Article Preview
TopIntroduction
Since in the real world there is vague information about different applications, fuzzy set theory has long been introduced to handle inexact and imprecise data (Zadeh, 1965). In fuzzy set theory, each object u ∈ U is assigned a single real value, called the grade of membership, between zero and one. (Here U is a classical set of objects, called the universe of discourse). Gau & Buehrer (1994) pointed out that the drawback of using the single membership value in fuzzy set theory is that the evidence for u ∈ U and the evidence against u ∈ U are in fact mixed together. In order to tackle this problem, Gau & Buehrer (1994) proposed the notion of allowing interval-based membership instead of using point-based membership as in fuzzy sets. The interval-based membership generalization in vague sets is more expressive in capturing vagueness of data. However, vague sets are shown to be equivalent to that of Intuitionistic Fuzzy Sets (IFSs) (Bustince & Burillo, 1996). For this reason, the interesting features for handling vague data that are unique to vague sets are largely ignored. We find that there are many interesting features of vague sets from a data modelling point of view. Atanassov (1986,1989) introduced the concept of intuitionistic fuzzy sets, which is also a generalization of the concept of fuzzy set. Gau & Buehrer (1994) introduced the concept of vague set. But Bustince & Burillo (1996) showed that vague sets are intuitionistic fuzzy sets. But later, in the literature Lu,A & Ng,W (2004, 2005) pointed out the differences between intuitionistic fuzzy sets and vague sets, and concluded in their work that, only vague sets can handle vague information better than intuitionistic fuzzy sets. Essentially, due to the fact that a vague set corresponds to a more intuitive graphical view of data sets, it is much easier to define and visualize the relationship of vague data objects.

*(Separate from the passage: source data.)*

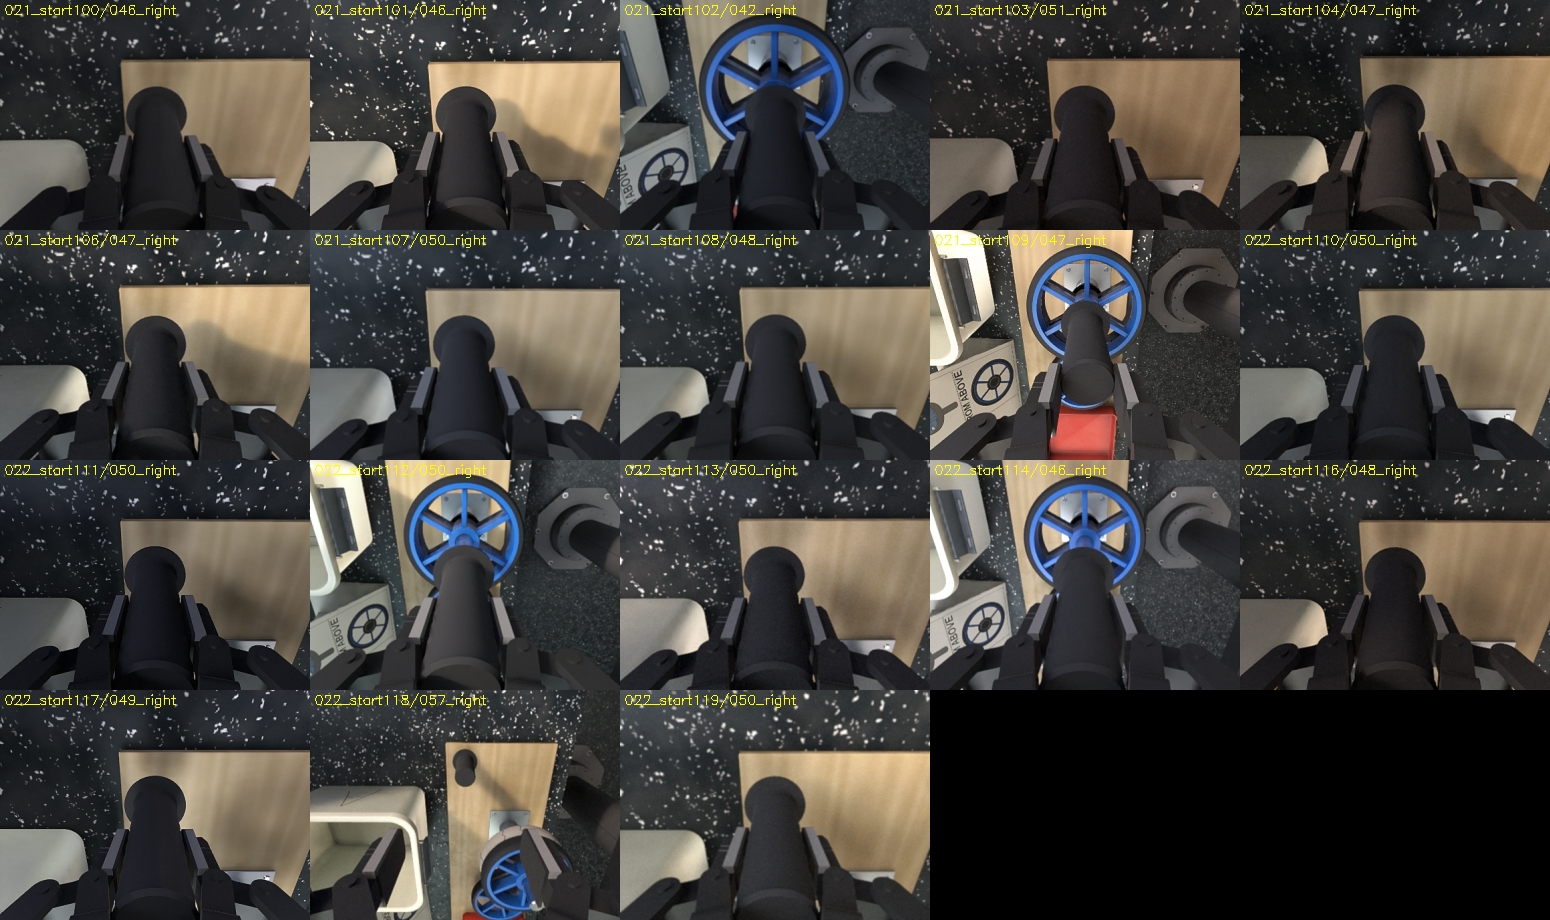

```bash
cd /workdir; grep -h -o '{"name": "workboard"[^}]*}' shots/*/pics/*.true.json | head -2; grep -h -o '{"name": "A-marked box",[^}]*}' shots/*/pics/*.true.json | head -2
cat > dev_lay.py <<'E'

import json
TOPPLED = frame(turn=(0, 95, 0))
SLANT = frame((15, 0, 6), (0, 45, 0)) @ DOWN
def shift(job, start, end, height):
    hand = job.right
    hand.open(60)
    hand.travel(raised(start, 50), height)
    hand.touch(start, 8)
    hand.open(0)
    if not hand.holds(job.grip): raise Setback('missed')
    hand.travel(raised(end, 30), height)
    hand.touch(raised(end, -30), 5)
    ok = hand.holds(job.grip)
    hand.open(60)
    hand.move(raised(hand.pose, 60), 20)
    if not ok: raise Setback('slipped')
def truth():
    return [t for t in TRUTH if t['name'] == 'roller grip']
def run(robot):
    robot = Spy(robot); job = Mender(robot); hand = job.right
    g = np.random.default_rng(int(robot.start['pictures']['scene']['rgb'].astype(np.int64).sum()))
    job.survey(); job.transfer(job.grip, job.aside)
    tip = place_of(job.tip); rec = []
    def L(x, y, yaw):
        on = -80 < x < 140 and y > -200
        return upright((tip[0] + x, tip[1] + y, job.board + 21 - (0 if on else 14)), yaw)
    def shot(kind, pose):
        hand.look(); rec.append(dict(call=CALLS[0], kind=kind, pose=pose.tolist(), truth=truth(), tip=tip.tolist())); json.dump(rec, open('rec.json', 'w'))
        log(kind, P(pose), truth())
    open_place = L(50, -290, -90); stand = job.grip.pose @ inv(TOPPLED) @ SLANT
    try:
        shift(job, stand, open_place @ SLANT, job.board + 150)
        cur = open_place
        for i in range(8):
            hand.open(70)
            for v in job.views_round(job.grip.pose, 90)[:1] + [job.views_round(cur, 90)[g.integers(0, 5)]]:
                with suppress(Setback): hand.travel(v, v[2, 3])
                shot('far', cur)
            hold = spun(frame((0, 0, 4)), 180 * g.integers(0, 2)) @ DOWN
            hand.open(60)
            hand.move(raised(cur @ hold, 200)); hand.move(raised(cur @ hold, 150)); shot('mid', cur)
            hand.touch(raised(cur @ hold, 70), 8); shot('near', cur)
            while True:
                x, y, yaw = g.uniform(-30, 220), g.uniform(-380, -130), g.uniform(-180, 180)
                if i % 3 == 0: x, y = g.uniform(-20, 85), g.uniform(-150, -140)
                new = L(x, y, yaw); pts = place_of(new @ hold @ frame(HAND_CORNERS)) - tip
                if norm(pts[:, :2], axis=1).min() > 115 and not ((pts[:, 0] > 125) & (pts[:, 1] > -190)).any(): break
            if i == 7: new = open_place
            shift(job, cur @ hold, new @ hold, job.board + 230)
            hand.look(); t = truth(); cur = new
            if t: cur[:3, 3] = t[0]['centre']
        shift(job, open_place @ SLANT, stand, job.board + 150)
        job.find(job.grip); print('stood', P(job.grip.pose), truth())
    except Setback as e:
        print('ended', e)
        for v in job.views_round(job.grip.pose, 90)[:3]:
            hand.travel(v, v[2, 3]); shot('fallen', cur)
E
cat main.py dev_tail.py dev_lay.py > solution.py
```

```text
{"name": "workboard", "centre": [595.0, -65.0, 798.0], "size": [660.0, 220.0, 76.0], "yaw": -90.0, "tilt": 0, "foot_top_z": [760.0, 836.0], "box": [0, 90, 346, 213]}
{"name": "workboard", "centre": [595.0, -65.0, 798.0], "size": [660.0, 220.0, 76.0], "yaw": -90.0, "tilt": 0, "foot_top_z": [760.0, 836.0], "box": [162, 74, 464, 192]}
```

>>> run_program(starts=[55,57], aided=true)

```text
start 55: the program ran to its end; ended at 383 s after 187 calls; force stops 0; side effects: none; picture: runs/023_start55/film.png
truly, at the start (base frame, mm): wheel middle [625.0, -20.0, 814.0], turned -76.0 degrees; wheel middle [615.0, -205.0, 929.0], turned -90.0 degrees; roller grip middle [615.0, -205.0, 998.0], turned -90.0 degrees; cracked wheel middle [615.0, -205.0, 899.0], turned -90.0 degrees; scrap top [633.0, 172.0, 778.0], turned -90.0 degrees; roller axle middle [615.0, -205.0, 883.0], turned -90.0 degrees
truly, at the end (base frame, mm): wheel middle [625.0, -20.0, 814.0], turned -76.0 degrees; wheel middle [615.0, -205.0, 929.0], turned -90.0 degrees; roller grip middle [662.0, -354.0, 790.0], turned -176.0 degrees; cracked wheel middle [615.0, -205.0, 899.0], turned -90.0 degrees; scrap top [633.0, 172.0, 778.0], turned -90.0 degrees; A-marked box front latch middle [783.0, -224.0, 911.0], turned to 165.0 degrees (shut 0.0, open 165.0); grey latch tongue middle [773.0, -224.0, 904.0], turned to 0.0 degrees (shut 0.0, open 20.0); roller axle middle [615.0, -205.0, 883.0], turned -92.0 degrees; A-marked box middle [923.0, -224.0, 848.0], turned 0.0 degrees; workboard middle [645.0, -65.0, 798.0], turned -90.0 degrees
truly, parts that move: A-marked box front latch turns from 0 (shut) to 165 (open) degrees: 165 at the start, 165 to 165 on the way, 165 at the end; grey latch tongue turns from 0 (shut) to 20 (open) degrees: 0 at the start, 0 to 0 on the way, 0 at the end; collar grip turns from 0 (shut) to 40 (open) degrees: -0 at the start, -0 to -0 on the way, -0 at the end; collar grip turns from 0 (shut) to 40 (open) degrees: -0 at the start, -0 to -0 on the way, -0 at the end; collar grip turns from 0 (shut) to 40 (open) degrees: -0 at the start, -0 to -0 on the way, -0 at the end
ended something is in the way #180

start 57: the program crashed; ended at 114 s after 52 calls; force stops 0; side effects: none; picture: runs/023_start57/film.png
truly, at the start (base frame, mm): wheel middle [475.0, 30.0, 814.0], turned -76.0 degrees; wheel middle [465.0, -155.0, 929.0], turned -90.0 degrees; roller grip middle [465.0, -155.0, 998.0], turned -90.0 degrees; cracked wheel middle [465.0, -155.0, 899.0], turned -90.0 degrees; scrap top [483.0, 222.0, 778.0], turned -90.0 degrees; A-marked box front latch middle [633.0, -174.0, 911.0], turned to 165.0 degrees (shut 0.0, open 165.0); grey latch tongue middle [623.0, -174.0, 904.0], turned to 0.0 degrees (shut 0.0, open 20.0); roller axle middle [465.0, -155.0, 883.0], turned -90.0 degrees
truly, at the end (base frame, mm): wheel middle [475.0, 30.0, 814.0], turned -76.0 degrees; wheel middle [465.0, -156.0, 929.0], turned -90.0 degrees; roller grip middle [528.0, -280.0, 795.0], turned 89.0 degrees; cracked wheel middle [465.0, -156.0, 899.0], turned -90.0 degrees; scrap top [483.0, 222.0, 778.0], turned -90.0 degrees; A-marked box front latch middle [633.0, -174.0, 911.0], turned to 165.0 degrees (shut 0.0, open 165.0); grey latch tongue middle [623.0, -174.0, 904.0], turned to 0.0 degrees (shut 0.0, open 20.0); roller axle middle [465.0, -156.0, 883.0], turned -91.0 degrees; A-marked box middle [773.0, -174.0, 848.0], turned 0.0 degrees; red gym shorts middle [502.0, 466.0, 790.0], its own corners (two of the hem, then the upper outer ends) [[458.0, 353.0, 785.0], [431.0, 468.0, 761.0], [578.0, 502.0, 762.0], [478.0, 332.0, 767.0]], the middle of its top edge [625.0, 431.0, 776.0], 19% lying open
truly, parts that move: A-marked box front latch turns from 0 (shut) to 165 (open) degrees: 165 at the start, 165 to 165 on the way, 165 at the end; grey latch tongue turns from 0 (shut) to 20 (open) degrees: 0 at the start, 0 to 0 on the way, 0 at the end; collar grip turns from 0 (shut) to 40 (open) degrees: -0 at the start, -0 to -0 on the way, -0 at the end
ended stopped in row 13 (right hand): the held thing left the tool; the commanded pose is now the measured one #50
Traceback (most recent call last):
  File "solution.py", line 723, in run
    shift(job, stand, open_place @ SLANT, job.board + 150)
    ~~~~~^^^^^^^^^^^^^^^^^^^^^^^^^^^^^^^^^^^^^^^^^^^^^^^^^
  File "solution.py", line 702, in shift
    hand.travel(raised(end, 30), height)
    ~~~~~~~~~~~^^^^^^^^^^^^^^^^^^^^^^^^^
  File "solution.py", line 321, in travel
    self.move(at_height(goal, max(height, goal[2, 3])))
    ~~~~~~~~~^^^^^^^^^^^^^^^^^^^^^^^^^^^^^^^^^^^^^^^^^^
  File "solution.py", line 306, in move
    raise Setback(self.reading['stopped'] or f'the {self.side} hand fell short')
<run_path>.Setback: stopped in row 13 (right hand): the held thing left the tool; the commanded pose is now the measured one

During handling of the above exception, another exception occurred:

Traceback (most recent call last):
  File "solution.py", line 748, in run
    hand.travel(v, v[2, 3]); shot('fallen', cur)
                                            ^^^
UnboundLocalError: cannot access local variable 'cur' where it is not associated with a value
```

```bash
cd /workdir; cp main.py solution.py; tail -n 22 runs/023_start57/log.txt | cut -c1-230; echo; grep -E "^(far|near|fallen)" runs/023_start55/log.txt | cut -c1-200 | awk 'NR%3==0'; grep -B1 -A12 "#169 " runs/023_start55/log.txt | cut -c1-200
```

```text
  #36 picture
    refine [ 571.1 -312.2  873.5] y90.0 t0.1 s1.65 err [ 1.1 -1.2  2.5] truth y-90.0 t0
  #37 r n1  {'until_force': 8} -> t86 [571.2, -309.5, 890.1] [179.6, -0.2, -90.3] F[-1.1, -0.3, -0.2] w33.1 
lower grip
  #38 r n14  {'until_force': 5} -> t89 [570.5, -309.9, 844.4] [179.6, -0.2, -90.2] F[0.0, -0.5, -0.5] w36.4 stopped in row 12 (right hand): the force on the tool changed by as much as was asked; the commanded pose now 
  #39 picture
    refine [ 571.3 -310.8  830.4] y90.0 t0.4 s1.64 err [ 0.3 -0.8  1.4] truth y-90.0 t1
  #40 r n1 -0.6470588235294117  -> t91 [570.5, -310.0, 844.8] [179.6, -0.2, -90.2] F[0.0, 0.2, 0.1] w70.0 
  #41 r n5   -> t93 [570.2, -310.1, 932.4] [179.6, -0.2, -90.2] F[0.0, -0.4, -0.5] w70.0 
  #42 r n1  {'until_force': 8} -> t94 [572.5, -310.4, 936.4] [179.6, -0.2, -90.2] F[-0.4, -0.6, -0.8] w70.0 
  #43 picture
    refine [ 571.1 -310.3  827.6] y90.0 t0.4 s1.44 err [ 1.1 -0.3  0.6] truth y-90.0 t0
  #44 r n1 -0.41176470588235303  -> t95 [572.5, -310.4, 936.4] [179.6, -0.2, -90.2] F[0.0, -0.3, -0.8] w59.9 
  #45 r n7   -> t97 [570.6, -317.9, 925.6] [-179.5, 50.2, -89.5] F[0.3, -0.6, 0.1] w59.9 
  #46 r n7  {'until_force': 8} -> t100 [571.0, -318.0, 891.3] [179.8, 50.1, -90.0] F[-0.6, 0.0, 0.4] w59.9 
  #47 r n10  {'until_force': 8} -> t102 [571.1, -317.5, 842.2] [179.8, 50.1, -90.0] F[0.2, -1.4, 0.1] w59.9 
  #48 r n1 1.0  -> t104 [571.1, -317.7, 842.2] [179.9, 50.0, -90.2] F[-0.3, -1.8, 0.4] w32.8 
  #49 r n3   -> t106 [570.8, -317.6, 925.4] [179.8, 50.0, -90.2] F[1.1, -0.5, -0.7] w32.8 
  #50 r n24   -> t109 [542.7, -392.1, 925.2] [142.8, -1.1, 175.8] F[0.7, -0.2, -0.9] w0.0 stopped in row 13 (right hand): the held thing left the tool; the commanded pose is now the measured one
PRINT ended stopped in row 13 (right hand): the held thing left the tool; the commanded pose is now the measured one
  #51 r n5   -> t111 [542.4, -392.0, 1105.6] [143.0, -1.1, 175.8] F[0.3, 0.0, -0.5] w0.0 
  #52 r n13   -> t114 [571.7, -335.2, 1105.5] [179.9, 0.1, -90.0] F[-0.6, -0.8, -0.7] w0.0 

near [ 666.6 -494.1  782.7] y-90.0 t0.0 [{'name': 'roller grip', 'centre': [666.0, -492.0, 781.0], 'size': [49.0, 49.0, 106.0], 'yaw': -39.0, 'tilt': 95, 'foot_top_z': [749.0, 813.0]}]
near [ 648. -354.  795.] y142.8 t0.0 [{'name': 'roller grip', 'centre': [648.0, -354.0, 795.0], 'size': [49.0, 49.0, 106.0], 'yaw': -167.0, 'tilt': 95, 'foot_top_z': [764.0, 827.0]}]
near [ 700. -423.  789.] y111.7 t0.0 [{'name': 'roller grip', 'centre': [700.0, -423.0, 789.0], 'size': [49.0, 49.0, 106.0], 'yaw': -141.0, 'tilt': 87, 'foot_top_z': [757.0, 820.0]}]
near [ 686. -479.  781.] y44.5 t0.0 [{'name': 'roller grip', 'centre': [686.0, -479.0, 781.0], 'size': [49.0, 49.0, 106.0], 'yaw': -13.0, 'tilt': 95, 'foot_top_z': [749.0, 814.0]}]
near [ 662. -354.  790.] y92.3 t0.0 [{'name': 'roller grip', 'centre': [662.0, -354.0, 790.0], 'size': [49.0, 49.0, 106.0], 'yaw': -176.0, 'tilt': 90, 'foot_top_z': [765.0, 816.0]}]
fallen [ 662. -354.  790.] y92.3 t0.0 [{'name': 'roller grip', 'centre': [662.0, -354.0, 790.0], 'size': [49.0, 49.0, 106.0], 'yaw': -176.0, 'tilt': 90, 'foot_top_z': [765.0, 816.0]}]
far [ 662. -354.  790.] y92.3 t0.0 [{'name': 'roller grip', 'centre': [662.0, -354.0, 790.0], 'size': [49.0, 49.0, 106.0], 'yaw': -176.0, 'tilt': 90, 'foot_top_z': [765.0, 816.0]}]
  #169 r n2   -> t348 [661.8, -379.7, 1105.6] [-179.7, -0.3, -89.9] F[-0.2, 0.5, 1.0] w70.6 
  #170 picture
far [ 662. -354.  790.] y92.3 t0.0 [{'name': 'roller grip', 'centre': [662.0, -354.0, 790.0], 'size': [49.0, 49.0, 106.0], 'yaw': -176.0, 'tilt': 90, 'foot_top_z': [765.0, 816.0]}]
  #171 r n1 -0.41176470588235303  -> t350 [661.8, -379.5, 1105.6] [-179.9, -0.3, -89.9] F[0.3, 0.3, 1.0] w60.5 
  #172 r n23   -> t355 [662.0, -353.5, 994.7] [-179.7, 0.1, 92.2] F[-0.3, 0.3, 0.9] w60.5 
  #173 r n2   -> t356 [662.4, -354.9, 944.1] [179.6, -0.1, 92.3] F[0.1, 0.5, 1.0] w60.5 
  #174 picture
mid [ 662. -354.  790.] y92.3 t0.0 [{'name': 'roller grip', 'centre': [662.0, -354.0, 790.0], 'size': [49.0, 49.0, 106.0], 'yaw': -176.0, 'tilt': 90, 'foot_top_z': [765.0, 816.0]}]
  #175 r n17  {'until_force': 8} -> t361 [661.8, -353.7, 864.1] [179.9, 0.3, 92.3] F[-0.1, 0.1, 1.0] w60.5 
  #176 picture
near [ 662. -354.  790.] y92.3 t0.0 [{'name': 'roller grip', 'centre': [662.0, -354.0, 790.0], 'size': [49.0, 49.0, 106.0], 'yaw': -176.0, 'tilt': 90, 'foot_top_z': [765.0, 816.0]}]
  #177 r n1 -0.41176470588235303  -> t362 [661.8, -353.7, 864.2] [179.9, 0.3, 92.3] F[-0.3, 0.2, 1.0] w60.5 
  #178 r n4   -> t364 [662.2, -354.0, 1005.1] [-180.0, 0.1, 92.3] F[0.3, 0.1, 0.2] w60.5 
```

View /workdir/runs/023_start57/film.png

Decision-making is the process of finding the best option from all of the feasible alternatives. Sometimes, decision-making problems considering several criteria are called multi-criteria decision-making (MCDM) problems. The MCDM problems may be divided into two kinds. One is the classical MCDM problems (Hwang & Yoon,1981), among which the ratings and the weights of criteria are measured in crisp numbers. Another is the fuzzy multiple criteria decision-making (FMCDM) problems, among which the ratings and the weights of criteria evaluated on imprecision and vagueness are usually expressed by linguistic terms, fuzzy numbers or intuition fuzzy numbers. As the vague set (Bustince & Burillo,1996) took the membership degree, non-membership degree and hesitancy degree into account, and has more ability to deal with uncertain information than traditional fuzzy set, lots of scholars pay attentions to the research of vague sets. Atanassov & Gargov (1989) extended the intuition vague set and proposed the concept of interval intuition vague set, also named interval vague set. Interval vague set has more ability to express vagueness and uncertainty.